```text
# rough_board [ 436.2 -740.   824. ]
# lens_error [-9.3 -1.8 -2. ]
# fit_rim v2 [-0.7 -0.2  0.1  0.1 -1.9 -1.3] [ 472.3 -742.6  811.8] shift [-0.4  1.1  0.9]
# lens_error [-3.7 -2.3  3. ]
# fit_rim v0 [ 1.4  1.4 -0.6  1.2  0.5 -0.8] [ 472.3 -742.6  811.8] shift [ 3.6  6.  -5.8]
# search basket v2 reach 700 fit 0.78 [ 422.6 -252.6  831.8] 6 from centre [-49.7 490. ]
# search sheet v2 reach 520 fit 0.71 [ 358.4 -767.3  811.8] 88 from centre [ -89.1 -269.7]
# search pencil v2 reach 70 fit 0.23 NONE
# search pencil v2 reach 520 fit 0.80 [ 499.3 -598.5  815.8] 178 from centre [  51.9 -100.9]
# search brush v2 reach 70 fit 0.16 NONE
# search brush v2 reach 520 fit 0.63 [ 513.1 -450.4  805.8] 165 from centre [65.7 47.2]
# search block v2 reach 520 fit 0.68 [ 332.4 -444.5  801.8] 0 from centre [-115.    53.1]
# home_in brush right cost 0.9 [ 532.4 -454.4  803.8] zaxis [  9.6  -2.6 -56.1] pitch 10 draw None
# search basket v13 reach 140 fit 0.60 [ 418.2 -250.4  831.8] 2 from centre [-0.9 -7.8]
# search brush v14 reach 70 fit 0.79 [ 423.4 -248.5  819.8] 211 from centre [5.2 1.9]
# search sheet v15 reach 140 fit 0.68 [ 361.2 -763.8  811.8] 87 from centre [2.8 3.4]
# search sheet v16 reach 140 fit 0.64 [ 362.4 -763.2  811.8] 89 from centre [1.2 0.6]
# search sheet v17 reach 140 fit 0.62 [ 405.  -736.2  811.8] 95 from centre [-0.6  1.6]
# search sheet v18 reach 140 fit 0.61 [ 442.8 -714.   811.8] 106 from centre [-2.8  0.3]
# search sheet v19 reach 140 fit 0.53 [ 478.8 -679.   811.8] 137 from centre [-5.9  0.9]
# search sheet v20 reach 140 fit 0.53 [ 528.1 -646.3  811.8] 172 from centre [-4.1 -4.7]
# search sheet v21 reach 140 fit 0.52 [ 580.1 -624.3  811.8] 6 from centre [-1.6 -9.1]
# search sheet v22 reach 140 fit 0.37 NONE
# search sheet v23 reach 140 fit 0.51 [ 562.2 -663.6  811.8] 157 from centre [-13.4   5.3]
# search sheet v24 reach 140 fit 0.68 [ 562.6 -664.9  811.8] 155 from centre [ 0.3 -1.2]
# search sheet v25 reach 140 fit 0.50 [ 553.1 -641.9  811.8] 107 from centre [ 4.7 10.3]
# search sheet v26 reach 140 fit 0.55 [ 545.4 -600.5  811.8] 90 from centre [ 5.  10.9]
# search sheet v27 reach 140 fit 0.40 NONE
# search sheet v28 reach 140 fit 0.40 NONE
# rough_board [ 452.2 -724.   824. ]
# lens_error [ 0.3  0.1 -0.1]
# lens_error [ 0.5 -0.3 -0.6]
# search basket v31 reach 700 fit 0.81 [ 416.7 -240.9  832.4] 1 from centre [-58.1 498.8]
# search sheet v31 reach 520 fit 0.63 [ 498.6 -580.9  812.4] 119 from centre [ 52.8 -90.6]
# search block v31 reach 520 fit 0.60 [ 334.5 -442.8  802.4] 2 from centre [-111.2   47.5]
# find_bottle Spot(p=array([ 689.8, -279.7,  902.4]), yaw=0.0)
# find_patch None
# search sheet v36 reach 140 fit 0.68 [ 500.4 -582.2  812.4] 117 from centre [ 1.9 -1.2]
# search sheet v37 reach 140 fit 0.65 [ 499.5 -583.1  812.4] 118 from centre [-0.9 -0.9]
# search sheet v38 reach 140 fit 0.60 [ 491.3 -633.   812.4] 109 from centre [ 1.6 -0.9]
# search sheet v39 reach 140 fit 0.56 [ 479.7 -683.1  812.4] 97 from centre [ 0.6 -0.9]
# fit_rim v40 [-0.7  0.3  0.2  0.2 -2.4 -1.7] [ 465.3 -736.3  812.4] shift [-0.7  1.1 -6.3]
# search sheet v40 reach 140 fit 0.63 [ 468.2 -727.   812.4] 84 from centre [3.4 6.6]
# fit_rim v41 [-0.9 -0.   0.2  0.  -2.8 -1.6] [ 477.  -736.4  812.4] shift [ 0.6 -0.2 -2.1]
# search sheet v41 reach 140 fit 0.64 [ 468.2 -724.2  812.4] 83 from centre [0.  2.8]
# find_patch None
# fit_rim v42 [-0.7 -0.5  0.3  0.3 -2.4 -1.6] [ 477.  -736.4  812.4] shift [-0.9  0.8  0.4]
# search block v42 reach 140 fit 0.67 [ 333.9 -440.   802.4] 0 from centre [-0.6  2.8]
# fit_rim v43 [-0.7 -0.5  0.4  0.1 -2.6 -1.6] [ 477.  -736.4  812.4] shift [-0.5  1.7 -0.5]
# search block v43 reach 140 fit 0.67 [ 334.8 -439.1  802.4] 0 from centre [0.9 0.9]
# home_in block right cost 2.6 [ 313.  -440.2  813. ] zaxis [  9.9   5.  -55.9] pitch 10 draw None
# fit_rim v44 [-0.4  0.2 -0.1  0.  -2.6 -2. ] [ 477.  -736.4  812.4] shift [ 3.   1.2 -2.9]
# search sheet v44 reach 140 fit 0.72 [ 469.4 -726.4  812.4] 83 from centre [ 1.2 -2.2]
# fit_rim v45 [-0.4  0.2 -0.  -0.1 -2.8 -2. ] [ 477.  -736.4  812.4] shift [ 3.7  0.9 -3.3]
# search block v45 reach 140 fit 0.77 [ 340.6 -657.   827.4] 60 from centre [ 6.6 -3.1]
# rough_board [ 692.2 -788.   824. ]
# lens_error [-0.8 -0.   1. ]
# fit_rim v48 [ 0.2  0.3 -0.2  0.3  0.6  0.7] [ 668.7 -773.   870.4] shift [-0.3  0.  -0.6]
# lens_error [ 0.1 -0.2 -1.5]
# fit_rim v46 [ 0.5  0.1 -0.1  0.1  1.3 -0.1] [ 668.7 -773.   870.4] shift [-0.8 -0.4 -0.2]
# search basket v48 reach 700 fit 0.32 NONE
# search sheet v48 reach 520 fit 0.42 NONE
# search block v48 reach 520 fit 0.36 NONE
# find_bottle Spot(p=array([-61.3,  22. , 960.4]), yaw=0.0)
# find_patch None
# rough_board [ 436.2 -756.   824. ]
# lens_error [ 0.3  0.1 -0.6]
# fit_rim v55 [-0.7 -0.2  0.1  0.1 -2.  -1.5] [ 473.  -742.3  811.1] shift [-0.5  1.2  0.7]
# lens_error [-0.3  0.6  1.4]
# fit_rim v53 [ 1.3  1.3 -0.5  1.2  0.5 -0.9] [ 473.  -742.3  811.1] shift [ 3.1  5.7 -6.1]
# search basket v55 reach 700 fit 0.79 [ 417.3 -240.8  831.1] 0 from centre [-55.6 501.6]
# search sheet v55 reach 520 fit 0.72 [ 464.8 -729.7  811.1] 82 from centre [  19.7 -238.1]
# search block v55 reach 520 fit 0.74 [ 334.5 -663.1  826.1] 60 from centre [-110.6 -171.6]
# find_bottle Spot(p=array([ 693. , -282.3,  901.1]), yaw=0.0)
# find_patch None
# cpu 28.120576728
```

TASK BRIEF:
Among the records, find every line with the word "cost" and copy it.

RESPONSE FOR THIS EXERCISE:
# home_in brush right cost 0.9 [ 532.4 -454.4  803.8] zaxis [  9.6  -2.6 -56.1] pitch 10 draw None
# home_in block right cost 2.6 [ 313.  -440.2  813. ] zaxis [  9.9   5.  -55.9] pitch 10 draw None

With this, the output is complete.